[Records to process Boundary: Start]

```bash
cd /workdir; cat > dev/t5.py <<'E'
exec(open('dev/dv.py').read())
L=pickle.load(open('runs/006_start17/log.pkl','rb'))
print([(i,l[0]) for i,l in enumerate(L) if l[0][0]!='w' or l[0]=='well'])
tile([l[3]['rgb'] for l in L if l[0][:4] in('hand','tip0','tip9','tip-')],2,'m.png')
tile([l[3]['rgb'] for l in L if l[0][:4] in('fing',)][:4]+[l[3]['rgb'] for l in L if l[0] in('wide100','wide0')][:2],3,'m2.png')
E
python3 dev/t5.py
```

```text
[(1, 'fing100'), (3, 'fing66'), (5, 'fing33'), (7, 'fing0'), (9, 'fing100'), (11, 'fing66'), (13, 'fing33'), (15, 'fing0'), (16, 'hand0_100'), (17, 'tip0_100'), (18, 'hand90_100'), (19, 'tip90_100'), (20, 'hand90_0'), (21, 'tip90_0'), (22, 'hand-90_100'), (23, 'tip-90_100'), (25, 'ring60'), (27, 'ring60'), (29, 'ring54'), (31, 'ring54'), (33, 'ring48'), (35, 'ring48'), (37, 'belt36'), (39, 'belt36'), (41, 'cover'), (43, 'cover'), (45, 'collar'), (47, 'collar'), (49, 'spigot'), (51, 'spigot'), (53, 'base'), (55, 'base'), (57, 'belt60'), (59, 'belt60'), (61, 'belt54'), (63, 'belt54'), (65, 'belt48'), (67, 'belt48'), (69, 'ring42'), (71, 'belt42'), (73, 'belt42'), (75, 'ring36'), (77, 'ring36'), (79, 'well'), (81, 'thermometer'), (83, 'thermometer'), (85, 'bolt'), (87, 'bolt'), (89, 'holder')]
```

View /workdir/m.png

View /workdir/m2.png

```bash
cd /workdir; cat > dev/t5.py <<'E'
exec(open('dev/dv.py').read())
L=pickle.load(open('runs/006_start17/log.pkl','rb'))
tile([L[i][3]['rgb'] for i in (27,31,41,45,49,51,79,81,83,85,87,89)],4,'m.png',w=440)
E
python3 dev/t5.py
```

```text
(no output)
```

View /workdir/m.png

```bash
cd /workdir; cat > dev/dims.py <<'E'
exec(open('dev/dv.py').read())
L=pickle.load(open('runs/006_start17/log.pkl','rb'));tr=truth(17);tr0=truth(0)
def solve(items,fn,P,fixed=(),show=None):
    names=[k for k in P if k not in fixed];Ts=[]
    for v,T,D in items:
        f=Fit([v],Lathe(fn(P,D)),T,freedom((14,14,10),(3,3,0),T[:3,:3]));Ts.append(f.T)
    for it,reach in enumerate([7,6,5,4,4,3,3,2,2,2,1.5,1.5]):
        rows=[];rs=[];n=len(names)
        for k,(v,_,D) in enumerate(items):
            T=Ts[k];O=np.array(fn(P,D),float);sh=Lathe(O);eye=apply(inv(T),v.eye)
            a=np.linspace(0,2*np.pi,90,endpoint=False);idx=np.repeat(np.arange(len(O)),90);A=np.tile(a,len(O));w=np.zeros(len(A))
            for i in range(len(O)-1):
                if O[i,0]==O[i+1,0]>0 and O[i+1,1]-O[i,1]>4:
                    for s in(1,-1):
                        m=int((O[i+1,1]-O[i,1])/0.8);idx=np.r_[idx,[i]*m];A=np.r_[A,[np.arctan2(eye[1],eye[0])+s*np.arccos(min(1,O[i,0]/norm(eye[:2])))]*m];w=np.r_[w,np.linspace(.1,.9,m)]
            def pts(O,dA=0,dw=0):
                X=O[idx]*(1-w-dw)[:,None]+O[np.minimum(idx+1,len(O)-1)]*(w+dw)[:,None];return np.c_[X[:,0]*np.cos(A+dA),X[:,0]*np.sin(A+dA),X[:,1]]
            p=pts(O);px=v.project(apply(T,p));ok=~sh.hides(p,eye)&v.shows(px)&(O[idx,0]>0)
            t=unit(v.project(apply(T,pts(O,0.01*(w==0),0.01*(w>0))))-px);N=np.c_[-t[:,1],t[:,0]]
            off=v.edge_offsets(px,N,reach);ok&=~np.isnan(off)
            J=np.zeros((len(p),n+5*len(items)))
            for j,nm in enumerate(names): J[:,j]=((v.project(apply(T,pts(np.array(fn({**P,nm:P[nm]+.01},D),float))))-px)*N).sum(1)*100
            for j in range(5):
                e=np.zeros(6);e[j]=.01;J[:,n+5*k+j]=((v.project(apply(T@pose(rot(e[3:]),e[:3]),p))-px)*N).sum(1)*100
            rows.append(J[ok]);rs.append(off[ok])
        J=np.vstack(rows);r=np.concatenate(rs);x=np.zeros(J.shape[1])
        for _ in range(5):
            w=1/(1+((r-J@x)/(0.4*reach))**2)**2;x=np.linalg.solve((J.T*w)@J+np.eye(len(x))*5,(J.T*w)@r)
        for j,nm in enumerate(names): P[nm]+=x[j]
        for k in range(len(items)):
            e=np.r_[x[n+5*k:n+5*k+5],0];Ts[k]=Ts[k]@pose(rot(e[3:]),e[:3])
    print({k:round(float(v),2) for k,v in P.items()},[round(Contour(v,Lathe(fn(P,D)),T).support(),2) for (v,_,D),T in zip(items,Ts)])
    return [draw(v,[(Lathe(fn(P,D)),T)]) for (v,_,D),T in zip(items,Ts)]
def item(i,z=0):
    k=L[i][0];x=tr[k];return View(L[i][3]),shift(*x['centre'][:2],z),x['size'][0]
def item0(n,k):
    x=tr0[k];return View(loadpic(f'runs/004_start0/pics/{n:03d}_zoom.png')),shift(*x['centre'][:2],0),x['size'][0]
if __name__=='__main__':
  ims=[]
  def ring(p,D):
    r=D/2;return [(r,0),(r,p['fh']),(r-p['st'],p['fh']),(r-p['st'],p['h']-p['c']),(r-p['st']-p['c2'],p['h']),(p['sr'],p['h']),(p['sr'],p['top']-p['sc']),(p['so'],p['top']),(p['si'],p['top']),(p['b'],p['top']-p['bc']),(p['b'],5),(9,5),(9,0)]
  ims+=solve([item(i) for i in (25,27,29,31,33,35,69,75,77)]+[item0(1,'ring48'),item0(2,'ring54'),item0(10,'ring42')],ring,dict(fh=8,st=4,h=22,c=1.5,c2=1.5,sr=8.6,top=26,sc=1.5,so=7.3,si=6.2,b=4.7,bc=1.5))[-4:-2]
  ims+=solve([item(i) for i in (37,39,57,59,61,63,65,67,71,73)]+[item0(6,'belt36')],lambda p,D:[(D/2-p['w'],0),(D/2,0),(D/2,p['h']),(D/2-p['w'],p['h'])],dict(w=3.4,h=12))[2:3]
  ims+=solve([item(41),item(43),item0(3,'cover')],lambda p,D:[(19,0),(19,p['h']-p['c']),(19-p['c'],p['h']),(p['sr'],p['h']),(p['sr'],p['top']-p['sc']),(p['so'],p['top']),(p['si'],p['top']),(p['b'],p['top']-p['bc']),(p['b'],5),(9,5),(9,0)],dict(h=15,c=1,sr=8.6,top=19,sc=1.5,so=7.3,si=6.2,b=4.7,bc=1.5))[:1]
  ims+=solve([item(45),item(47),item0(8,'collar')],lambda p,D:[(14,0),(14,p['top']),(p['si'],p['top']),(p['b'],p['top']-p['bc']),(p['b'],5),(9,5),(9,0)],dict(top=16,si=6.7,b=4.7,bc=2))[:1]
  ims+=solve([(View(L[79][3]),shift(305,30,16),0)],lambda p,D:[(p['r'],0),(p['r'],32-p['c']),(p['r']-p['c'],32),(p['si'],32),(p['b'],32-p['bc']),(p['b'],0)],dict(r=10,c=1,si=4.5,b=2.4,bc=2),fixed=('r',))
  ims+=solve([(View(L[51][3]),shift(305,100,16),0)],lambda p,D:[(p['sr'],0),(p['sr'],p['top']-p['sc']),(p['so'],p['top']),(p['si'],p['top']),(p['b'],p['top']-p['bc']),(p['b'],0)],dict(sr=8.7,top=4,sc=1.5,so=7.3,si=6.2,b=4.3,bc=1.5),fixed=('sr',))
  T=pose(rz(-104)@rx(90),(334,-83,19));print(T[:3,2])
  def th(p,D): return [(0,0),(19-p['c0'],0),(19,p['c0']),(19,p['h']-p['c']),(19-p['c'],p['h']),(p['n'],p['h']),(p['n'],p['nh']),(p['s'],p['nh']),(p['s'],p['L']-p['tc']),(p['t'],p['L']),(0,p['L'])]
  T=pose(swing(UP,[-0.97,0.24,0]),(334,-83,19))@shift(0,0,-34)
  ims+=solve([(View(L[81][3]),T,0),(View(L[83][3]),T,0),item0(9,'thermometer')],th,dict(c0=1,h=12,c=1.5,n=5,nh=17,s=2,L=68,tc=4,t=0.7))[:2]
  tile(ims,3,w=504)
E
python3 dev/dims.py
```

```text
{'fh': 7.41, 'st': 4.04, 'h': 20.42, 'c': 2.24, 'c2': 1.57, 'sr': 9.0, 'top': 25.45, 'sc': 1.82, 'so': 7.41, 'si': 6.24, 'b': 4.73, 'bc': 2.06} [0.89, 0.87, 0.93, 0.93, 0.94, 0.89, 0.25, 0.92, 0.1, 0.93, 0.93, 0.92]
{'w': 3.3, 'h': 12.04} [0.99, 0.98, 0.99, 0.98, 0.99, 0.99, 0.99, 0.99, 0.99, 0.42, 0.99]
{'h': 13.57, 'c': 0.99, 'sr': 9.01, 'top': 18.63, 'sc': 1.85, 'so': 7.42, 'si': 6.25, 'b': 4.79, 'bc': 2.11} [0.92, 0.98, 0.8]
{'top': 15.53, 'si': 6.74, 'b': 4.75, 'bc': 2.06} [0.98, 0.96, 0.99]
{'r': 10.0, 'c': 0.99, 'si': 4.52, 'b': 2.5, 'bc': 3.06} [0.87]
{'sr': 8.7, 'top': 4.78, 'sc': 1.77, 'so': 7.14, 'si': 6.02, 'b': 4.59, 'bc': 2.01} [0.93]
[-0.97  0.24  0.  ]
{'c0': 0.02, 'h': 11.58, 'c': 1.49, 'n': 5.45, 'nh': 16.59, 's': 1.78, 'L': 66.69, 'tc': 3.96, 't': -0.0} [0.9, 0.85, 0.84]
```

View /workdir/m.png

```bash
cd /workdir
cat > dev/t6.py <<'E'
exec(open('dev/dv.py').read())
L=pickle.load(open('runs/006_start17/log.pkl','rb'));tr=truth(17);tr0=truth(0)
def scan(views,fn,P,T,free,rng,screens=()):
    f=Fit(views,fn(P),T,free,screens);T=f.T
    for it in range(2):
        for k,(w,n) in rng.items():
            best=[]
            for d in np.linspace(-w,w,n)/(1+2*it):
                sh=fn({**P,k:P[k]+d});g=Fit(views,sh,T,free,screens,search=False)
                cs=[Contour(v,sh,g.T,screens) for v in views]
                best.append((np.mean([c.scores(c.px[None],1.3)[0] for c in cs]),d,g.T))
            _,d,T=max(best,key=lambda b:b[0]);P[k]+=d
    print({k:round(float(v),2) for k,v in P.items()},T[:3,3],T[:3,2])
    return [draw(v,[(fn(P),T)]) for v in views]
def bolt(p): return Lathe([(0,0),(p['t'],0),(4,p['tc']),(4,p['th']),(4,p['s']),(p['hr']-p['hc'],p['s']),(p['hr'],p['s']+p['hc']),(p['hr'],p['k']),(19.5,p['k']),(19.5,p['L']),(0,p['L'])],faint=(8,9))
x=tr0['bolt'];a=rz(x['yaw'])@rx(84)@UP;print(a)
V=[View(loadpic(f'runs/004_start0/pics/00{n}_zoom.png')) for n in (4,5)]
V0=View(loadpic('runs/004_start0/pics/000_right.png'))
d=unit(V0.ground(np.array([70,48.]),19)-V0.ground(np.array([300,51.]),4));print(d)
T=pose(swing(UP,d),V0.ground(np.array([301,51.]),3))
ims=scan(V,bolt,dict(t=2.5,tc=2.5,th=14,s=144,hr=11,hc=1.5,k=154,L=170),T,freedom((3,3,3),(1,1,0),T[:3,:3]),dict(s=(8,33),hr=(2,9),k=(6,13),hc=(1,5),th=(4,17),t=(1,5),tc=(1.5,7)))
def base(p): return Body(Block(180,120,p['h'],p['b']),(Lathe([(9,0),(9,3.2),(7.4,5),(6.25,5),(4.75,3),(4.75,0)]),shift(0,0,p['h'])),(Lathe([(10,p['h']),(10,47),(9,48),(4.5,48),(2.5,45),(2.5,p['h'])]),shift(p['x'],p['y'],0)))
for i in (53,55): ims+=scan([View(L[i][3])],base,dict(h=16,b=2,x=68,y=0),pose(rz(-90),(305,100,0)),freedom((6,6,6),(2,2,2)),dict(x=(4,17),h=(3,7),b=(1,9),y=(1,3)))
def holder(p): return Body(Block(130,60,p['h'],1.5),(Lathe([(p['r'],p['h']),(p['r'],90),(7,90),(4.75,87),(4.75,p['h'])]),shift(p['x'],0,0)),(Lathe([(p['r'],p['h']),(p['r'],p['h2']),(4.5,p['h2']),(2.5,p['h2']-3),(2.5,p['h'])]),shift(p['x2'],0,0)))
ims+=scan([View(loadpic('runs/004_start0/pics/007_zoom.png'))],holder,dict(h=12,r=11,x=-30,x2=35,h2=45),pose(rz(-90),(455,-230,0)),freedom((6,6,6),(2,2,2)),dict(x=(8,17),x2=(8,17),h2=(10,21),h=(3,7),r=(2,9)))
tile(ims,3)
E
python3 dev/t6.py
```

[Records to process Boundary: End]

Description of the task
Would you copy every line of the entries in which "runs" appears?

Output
L=pickle.load(open('runs/006_start17/log.pkl','rb'))
L=pickle.load(open('runs/006_start17/log.pkl','rb'))
L=pickle.load(open('runs/006_start17/log.pkl','rb'));tr=truth(17);tr0=truth(0)
    x=tr0[k];return View(loadpic(f'runs/004_start0/pics/{n:03d}_zoom.png')),shift(*x['centre'][:2],0),x['size'][0]
L=pickle.load(open('runs/006_start17/log.pkl','rb'));tr=truth(17);tr0=truth(0)
V=[View(loadpic(f'runs/004_start0/pics/00{n}_zoom.png')) for n in (4,5)]
V0=View(loadpic('runs/004_start0/pics/000_right.png'))
ims+=scan([View(loadpic('runs/004_start0/pics/007_zoom.png'))],holder,dict(h=12,r=11,x=-30,x2=35,h2=45),pose(rz(-90),(455,-230,0)),freedom((6,6,6),(2,2,2)),dict(x=(8,17),x2=(8,17),h2=(10,21),h=(3,7),r=(2,9)))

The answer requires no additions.